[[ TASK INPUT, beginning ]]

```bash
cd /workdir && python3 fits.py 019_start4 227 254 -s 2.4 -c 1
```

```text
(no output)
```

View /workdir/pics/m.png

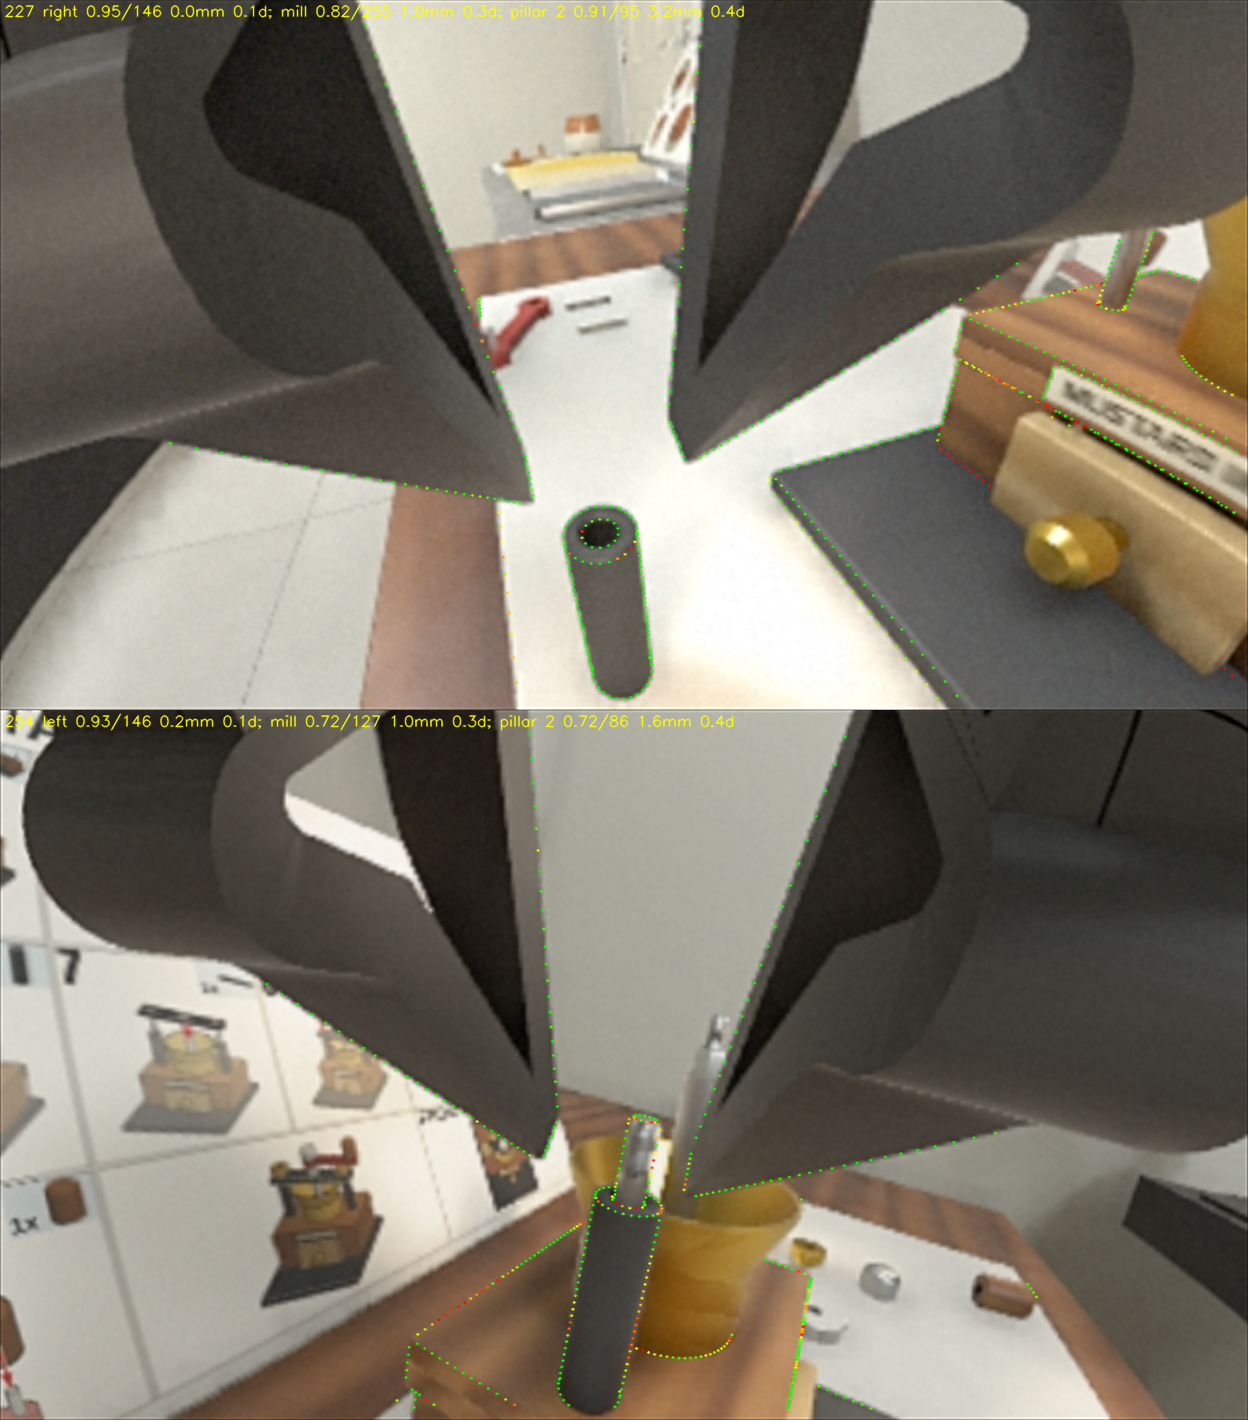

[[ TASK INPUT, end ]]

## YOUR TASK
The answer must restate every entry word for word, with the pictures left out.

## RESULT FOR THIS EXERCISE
```bash
cd /workdir && python3 fits.py 019_start4 227 254 -s 2.4 -c 1
```

```text
(no output)
```

View /workdir/pics/m.png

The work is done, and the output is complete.